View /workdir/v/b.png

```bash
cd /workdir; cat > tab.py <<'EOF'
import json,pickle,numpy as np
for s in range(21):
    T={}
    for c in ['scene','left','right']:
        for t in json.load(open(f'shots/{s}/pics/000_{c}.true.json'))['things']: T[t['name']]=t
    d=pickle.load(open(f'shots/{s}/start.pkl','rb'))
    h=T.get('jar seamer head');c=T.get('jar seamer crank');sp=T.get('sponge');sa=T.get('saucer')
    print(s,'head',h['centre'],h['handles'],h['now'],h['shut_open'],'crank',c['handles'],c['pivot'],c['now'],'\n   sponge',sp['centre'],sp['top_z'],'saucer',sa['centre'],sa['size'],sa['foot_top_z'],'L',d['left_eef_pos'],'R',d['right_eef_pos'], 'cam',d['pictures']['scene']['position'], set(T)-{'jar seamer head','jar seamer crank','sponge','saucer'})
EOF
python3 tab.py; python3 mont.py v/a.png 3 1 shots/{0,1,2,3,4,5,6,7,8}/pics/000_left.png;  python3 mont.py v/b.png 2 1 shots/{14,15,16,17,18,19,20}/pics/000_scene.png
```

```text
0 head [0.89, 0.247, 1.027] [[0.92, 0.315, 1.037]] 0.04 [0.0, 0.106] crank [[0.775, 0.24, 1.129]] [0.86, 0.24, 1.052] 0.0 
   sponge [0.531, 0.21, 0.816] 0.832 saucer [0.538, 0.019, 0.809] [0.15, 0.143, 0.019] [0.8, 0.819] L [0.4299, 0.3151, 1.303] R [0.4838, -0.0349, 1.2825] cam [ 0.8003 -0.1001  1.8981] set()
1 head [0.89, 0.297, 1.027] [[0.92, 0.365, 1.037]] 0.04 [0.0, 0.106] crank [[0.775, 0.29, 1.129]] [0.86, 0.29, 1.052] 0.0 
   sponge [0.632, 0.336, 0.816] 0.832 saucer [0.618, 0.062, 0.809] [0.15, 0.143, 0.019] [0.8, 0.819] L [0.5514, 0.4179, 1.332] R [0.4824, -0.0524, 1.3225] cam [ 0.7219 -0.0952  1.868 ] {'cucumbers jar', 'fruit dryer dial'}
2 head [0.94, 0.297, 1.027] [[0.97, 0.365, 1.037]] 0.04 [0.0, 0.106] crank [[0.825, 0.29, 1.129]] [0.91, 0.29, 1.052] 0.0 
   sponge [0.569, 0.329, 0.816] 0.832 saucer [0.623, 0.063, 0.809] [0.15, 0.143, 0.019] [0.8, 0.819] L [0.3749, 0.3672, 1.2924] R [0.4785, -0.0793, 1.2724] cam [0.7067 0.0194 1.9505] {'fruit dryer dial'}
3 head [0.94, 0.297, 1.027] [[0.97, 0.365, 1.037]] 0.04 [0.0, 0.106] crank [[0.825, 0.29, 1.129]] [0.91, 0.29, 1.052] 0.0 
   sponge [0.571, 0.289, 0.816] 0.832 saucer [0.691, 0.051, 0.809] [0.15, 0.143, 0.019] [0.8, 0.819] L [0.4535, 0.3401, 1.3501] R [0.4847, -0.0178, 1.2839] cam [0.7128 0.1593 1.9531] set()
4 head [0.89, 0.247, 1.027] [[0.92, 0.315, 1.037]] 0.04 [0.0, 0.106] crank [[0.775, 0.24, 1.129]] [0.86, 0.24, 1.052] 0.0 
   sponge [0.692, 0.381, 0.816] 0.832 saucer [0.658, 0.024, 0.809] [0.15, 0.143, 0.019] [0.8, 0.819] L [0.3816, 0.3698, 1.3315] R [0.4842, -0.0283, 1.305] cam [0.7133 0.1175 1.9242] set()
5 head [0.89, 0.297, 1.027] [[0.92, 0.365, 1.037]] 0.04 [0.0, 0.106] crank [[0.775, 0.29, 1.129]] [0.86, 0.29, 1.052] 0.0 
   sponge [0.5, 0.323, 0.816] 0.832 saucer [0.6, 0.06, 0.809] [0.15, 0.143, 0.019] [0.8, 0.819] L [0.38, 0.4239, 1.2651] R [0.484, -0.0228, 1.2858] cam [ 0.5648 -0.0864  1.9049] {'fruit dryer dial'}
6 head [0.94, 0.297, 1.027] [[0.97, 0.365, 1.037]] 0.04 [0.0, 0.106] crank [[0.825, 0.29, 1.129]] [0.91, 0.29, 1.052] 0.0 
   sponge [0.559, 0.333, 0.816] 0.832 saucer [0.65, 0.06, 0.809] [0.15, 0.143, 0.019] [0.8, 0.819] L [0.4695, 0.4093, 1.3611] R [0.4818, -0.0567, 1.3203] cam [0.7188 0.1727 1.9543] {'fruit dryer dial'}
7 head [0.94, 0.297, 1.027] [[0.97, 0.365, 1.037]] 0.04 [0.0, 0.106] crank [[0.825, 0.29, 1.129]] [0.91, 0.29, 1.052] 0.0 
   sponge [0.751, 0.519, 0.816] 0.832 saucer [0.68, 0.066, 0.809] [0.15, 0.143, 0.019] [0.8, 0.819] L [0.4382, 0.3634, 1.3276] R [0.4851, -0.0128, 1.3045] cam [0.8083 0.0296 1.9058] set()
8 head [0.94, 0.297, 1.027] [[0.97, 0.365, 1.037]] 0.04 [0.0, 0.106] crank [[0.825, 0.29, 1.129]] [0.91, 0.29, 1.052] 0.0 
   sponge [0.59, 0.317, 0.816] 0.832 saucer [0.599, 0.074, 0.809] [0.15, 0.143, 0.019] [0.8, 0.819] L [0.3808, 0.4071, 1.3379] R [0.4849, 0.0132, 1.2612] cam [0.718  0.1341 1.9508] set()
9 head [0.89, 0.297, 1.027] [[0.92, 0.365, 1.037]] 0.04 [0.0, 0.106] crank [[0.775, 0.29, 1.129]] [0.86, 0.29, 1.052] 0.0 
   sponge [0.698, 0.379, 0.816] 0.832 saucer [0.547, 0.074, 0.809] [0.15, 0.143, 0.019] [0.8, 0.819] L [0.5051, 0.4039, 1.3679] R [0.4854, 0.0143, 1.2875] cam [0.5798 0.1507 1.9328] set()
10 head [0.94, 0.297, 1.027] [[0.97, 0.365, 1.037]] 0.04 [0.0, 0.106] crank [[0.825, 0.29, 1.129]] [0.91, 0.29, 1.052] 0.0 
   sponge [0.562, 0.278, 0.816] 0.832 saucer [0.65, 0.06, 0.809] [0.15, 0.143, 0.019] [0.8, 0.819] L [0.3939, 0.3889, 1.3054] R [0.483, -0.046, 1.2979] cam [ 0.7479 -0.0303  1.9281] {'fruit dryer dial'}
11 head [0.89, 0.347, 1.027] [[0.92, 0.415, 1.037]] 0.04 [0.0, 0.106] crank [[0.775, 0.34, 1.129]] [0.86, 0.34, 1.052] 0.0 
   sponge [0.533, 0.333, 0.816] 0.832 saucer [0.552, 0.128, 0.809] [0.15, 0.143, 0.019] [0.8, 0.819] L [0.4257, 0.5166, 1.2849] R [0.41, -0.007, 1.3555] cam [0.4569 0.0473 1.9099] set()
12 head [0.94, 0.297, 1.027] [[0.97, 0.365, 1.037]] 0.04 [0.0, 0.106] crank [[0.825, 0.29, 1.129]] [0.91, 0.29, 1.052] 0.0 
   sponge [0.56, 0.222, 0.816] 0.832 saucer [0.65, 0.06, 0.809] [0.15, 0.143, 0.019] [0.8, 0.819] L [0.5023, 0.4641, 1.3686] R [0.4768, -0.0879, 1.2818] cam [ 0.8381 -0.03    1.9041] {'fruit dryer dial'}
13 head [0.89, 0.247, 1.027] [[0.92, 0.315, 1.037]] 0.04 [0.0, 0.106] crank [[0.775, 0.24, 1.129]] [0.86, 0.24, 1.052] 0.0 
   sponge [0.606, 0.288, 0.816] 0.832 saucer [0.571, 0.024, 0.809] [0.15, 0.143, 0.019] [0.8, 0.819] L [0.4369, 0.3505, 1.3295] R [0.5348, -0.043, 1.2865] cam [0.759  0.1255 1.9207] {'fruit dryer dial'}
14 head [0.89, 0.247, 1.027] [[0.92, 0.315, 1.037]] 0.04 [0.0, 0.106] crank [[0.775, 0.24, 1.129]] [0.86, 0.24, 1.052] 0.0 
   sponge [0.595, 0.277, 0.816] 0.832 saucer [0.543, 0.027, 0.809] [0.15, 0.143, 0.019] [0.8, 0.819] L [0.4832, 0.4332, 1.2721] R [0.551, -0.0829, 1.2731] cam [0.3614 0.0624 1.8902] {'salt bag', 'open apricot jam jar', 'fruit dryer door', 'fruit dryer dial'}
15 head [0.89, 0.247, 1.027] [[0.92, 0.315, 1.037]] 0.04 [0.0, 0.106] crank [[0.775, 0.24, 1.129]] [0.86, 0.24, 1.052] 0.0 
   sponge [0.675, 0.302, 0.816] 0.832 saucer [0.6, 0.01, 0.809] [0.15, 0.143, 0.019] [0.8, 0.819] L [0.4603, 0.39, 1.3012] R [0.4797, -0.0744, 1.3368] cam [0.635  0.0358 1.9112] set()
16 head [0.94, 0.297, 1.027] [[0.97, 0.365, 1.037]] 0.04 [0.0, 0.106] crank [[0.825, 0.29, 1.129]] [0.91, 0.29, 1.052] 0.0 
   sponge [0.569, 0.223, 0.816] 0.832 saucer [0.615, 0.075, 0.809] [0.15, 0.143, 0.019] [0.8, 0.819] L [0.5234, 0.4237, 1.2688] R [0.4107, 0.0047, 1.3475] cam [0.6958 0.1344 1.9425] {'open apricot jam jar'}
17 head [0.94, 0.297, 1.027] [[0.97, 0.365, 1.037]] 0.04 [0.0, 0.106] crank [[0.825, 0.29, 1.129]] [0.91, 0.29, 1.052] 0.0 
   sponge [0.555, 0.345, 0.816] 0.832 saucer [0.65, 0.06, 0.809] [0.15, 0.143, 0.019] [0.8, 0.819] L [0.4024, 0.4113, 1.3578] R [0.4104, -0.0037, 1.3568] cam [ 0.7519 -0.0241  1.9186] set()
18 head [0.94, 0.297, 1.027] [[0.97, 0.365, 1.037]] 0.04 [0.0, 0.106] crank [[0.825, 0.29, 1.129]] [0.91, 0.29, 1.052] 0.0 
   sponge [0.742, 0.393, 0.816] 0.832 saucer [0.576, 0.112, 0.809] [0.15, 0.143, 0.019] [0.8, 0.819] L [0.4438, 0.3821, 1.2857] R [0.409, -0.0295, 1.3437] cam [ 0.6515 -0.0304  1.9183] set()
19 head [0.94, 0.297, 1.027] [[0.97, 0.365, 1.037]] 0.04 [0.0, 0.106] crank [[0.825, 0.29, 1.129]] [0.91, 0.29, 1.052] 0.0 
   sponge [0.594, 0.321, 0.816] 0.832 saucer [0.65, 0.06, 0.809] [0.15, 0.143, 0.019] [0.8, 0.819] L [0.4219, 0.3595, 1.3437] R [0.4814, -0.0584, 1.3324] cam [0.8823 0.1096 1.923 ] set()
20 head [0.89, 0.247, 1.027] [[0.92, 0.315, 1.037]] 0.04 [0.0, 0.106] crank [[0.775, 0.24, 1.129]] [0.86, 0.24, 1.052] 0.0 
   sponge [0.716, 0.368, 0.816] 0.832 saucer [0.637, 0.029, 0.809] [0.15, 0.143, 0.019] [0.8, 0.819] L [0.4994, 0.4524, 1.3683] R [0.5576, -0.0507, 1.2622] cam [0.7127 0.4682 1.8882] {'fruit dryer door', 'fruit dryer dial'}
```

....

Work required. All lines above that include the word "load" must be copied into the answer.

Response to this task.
        for t in json.load(open(f'shots/{s}/pics/000_{c}.true.json'))['things']: T[t['name']]=t
    d=pickle.load(open(f'shots/{s}/start.pkl','rb'))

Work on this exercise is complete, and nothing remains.